Israel's parliament passed the first piece of judicial reform package last Monday that Israeli prime minister Benjamin Netanyahu has described as a 'minor correction'. The reform limits the 'reasonableness' clause by which the Israeli Supreme Court overturns government decisions the judiciary deems unconstitutional. Put bluntly, this is majoritarianism being passed off as 'mandate' and 'majority'.
The need for judicial reform in Israel is real — an unrepresentative judiciary, an undefined relationship between the court and the legislature leaves too many gaps. But it requires consultations and consensus. Protests earlier this year forced Netanyahu to shelve these reforms.

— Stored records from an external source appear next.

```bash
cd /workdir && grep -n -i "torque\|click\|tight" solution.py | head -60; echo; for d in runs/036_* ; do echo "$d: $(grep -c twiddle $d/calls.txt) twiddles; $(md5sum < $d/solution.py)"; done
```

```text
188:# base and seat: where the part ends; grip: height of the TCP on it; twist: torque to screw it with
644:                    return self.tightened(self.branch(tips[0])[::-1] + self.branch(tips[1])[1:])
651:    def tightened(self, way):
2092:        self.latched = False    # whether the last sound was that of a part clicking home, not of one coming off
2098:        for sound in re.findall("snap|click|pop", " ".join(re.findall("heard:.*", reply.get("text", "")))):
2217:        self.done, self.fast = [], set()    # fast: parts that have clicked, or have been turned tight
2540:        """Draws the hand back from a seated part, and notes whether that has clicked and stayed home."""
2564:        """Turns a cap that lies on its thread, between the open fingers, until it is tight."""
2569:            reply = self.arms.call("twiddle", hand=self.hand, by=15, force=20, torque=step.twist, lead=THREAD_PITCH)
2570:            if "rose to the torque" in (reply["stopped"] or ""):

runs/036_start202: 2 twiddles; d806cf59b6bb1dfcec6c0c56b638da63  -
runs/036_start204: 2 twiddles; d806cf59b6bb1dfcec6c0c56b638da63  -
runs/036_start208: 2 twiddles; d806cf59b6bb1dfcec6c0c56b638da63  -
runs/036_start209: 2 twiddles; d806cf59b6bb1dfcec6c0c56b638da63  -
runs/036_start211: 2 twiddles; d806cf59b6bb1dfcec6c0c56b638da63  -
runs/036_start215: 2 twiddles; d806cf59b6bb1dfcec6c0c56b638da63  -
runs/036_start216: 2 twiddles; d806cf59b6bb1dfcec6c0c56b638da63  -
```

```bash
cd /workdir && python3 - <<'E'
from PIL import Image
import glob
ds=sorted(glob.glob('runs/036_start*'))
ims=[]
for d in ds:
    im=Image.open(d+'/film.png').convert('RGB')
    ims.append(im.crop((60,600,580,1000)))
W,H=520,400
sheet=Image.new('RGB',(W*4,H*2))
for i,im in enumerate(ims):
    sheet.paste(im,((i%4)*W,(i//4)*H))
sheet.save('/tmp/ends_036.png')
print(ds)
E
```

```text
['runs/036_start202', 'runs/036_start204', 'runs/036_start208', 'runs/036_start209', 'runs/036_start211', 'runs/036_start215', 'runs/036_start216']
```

Consultations were slow, and Bibi was put on a schedule by his coalition partners from the extreme-right. Efforts to buy more time for talks by the PM and moderate members of government failed. The peculiarities apart, the situation spotlights tensions that are informing many other democracies: dissatisfaction with governments' handling of the economic situation, pandemic recovery, the energy, food and economic crises, climate impacts, and dislocations from transformations necessary to tackle climate change and migration.
It is giving populist, conservative and inward-looking politics a new lease, and throwing up fractured mandates from the electorate. Israel's judicial reforms is a cautionary tale for all strong governments. The inherent risk of coalitions cobbled together with a singular purpose — to keep or gain power or keep someone out.